Роберт Стивенсон - Похищенный. Катриона
— Я не могу сравниться с вами в умении возражать, Алан, — сказал я, — но мне кажется, что мы худое меняем на еще худшее. Если трудно переплыть реку, то, очевидно, еще труднее переплыть залив.
— Но ведь существуют лодки, если не ошибаюсь, — сказал Алан.
— Да, а также деньги, — возразил я. — Но так как у нас нет ни того, ни другого, они могли бы и не существовать вовсе.
— Ты так думаешь? — спросил Алан.
— Да, — отвечал я.
— Давид, — сказал он, — у тебя мало изобретательности и еще менее веры. Но дай мне только поворочать мозгами, и если мне не удастся выпросить, занять или даже украсть лодку, я сделаю ее!
— Так это вам и удастся! — сказал я. — Но вот что всего важнее: если вы перейдете мост, то мост ничего не расскажет. Но если вы переплывете залив и лодка окажется не на той стороне — кто-нибудь должен был перевести ее, — вся местность будет настороже.
— Полно! — закричал Алан. — Если я сделаю лодку, я создам и человека, чтобы отвезти ее назад! Итак, не приставай ко мне больше с глупостями, а иди — это все, что от тебя требуется, — и предоставь Алану думать за тебя.
Таким образом, мы всю ночь шли по северной части равнины у подножия высоких Окильских гор, мимо Аллоа, Клэкманнана и Кельросса, которые мы обошли. В десять часов утра, проголодавшиеся и усталые, мы добрались до маленького поселка Лимекильис. Это местечко расположено близко к берегу залива, на другой стороне которого виден город Куинзферрн. Над поселками, городом, деревнями и фермами поднимался дымок. Жатва была окончена; два корабля стояли на якоре; взад и вперед по заливу плавали лодки. Все это представляло для меня очень приятное зрелище, и я не мог вдоволь налюбоваться на эти веселые, зеленые, возделанные холмы и на людей, работающих в полях и на море.

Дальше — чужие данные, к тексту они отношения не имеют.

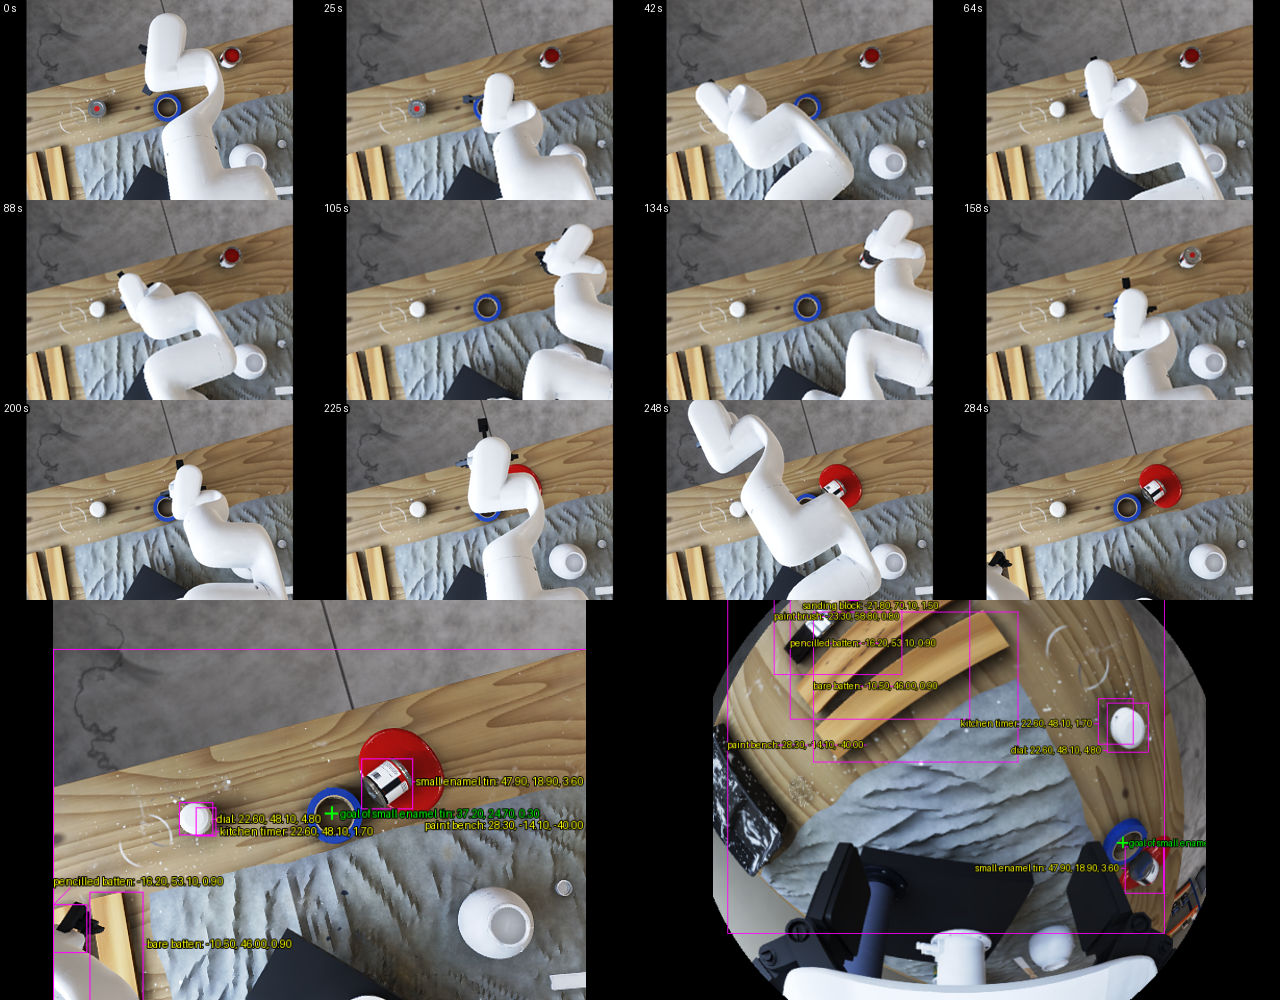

Но там, на южном берегу Форта, стоял дом мистера Ранкэйлора, где, я был уверен, меня ожидало богатство. А я стоял здесь, на северной стороне, одетый в бедную одежду чужеземного покроя, с тремя серебряными шиллингами вместо целого состояния; голова моя была оценена, а единственным моим товарищем был человек, приговоренный к смерти!
— О Алан! — сказал я. — Подумай только: там, напротив, меня ждет все, что только может желать душа… Птицы прилетают туда, лодки переплывают — все, кто хочет, могут попасть туда — все, кроме меня! Алан, сердце мое разрывается на части!
В Лимекильнсе мы зашли на небольшой постоялый двор — мы узнали его по шесту над дверью — и купили хлеба и сыра у пригожей девушки, по-видимому служанки. Мы сложили все в узелок, думая присесть и подкрепиться в небольшом лесу на берегу моря, который виднелся впереди на расстоянии трети версты. Пока мы шли, я продолжал смотреть на ту сторону залива и вздыхать, не замечая, что Алан стал задумчивым. Наконец он остановился.
— Обратил ты внимание на девушку, у которой мы купили это? — спросил он, похлопывая по хлебу и сыру.
— Конечно, — сказал я, — это была хорошенькая девушка.
— Ты так думаешь?! — воскликнул он. — Но, Давид, это хорошая новость.
— Отчего же? — спросил я с удивлением. — Какую это может принести нам пользу?
— Ну, — сказал Алан, кинув на меня плутоватый взгляд, — я надеюсь, что это, может быть, доставит нам лодку.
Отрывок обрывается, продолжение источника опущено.